Mac OS X Snow Leopard introduces thread-local collection, a big enhancement to the Objective-C garbage collector. Thread-local collection is a more efficient way to reclaim much of the garbage in most programs. It also scales better to more threads and more cores than the other algorithms used by the Objective-C GC.

A brief history of garbage collection

The simplest algorithm used by the Objective-C GC is full collection. The GC scans all live objects in the entire heap, discovers (approximately) all dead objects, and reclaims them. This is slow, especially if you have a large population of not-dead objects, but does find all possible garbage. Historically this is mostly 1960-era technology, except for the machinery that allows other threads to run mostly unhindered while the scan completes.
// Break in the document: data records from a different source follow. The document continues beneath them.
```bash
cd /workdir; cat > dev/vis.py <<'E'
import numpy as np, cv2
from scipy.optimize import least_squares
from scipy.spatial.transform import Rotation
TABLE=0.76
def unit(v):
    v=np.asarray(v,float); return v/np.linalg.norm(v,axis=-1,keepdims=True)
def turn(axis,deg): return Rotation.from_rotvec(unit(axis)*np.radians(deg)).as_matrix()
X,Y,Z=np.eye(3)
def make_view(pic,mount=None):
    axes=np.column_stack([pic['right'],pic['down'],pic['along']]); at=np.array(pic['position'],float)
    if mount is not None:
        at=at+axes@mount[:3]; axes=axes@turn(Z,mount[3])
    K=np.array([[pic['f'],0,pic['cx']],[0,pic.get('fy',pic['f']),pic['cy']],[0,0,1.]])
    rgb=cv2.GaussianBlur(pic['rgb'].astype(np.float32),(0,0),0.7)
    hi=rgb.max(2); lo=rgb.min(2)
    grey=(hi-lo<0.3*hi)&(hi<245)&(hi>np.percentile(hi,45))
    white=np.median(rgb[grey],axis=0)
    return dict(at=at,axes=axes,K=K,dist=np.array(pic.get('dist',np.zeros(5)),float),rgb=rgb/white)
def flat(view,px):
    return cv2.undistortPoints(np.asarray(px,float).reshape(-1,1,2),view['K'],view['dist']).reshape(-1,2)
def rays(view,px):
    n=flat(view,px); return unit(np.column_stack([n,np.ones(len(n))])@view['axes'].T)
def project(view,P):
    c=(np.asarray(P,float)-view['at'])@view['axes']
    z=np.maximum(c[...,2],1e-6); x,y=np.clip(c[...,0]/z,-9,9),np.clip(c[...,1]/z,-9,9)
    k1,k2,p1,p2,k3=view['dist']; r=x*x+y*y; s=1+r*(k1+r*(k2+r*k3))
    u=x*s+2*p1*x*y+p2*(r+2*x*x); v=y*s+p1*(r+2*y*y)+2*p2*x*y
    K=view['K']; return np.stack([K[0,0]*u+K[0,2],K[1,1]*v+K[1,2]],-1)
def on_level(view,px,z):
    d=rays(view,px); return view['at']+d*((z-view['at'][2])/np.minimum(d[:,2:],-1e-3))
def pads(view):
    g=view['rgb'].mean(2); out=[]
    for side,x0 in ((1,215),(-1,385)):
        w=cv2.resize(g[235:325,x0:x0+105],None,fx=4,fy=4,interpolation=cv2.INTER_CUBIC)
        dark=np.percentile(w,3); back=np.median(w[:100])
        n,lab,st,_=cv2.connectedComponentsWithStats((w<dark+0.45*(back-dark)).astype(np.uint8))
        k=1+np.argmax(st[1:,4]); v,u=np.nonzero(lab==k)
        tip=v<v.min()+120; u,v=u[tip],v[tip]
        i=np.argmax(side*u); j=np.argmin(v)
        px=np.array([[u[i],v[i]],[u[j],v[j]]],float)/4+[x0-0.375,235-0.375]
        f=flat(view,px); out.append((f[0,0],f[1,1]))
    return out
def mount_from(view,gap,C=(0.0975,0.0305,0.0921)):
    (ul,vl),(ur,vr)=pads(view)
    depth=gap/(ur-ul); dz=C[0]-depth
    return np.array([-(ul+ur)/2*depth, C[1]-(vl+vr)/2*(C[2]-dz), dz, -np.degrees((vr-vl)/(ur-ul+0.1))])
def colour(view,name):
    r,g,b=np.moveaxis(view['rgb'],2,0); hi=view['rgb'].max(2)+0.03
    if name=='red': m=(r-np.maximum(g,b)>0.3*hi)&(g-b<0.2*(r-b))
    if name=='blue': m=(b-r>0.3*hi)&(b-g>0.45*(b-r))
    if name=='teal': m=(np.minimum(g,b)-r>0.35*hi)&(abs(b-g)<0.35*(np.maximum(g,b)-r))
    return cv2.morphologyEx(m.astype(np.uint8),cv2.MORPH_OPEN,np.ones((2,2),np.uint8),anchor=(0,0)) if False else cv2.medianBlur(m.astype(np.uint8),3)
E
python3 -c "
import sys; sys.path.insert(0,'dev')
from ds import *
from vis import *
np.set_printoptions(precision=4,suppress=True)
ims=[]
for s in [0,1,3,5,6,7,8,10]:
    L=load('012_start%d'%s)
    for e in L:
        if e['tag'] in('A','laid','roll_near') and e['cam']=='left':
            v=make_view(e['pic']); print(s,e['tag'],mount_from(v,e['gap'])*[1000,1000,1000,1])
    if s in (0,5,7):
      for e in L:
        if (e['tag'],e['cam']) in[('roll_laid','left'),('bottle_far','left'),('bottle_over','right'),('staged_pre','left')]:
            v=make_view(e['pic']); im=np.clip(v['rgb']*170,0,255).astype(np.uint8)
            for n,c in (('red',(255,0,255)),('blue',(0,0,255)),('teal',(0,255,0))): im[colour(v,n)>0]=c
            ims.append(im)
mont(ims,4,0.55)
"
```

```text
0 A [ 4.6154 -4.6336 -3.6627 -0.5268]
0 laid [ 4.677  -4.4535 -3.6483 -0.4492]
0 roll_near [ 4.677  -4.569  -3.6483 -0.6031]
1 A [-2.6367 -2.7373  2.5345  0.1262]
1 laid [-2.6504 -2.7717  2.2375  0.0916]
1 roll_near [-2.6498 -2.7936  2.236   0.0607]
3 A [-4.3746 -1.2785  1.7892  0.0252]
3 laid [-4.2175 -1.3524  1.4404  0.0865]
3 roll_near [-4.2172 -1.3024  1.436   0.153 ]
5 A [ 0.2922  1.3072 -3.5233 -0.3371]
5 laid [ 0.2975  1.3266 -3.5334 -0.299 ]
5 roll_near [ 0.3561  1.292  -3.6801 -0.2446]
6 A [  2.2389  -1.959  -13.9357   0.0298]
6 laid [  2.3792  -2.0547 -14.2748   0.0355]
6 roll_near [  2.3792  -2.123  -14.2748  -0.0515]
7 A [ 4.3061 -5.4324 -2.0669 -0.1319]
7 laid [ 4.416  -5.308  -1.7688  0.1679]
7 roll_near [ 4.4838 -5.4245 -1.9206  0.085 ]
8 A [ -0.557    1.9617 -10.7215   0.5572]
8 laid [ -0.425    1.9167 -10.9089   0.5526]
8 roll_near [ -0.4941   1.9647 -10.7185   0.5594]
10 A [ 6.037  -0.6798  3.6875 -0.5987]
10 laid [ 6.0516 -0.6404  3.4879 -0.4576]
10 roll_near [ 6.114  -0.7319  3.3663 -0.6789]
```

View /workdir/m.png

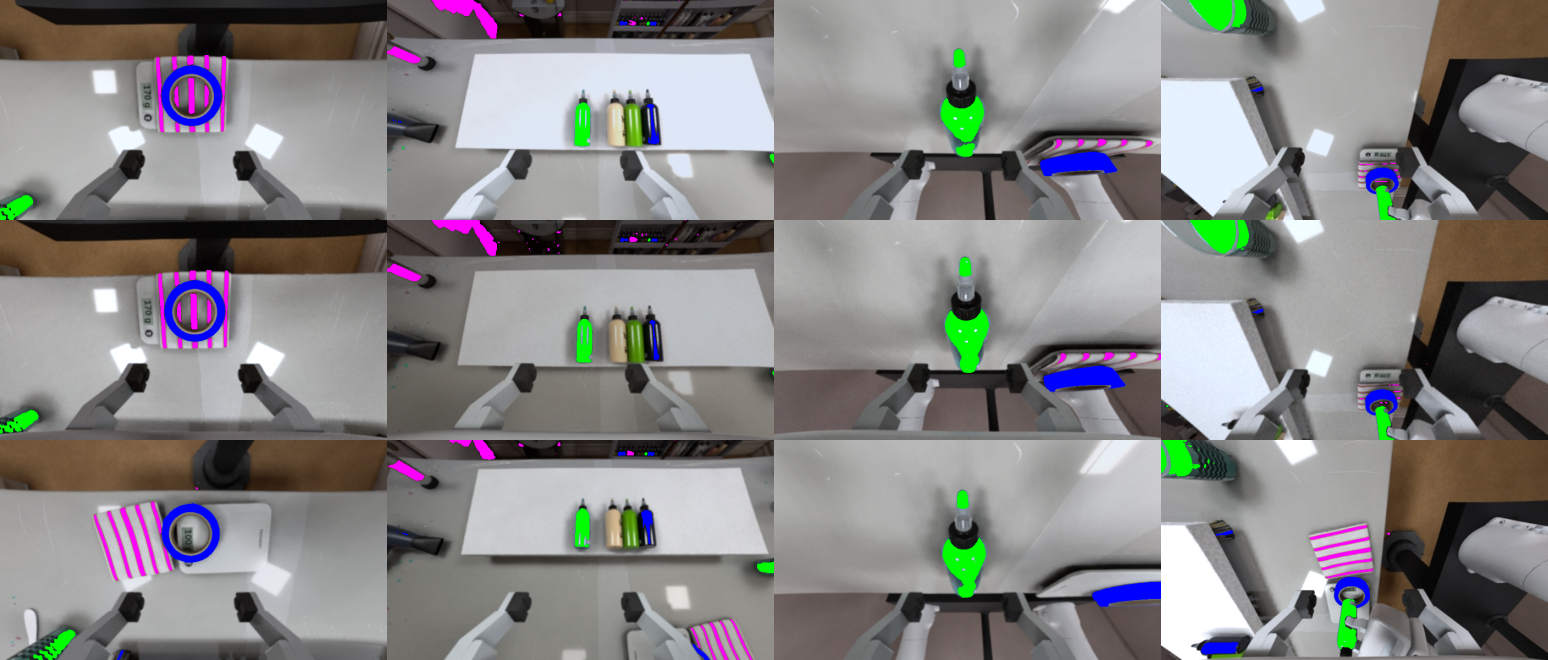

The second algorithm used by the Objective-C GC is generational collection. This takes advantage of the generational hypothesis: most objects die young. The heap is divided into at least two generations: new objects and old objects. After allocating some amount of new objects, the collector runs a generational collection. First, it scans only the "new" objects and any "old" objects into which a pointer to a "new" object was stored. Then the now-dead "new" objects are reclaimed, and the surviving "new" objects are aged, moving them to the next generation. The advantage of generational GC is that it collects lots of garbage (most objects die young) with much less work (it does not need to scan most of the "old" objects). Full collections are still needed to reclaim objects that survive infancy and die later, but run less often. Generational collection is 1980-era technology.

Thread-local collection

The third algorithm is the new thread-local collection. TLC is similar to generational collection: it scans and reclaims a subset of objects, trying to get lots of bang for the collector's buck. The thread-local hypothesis: most objects die without being reachable by any other thread. Newly-allocated objects are marked thread-local to the allocating thread. If a thread-local object becomes accessible to another thread (for example, a pointer to it is written into a global variable), then it has "escaped" and is moved out of the thread-local set. In a thread-local collection, a thread scans its own stack and its set of thread-local objects, and reclaims the dead objects.

The advantage of thread-local collection is that it requires no synchronization with other threads. Normally, a thread performing GC work needs to coordinate with the other threads. For example, the other threads change a pointer variable after the GC thread has looked at it, or start pointing to an object that the GC thread thinks is dead. Thread-local collection avoids these complications. The thread-local objects are by definition reachable only by one thread. The other threads have no way acquire a pointer to any of those objects, or change pointer values inside them. A thread performing thread-local collection can work quickly on its own, without interference from other threads.

Having each thread "clean up after itself" reduces bottlenecks in the collector that will only get worse as threads and cores increase. It's trivial to run thread-local collections on multiple threads simultaneously. And it's very fast because the only memory to scan is the thread's own stack and its surviving thread-local objects. The pause time for a thread during generational or full GC is almost as big as the pause time for that thread to run a thread-local collection - but TLC can then immediately reclaim some garbage, whereas the other algorithms need to do much more work and coordinate with all of the other threads before they can actually reclaim anything.

How you can help

Thread-local collection works best when objects remain unreachable to other threads. In the Objective-C collector, this means avoiding CFRetain() of temporary objects when possible. A CFRetained pointer could go anywhere behind the collector's back, bypassing the write barrier that the collector uses to keep track of escaping objects. (This is one place that Snow Leopard leaves room for improvement: the system frameworks often allocate objects with a CF retain count of one and immediately release them, making them ineligible for thread-local collection.) Other ways for an object to escape thread-local collection include storing a pointer into a global variable; storing a pointer into some other object that itself is not thread-local; and making a weak reference or associated reference to the object.

If your thread has just created and discarded a lot of temporary objects, you can give the collector a hint that now might be a good time to run. -[NSGarbageCollector collectIfNeeded] and -[NSAutoreleasePool drain] are two such hints. These may run a thread-local collection first, and may follow up with generational or full collection.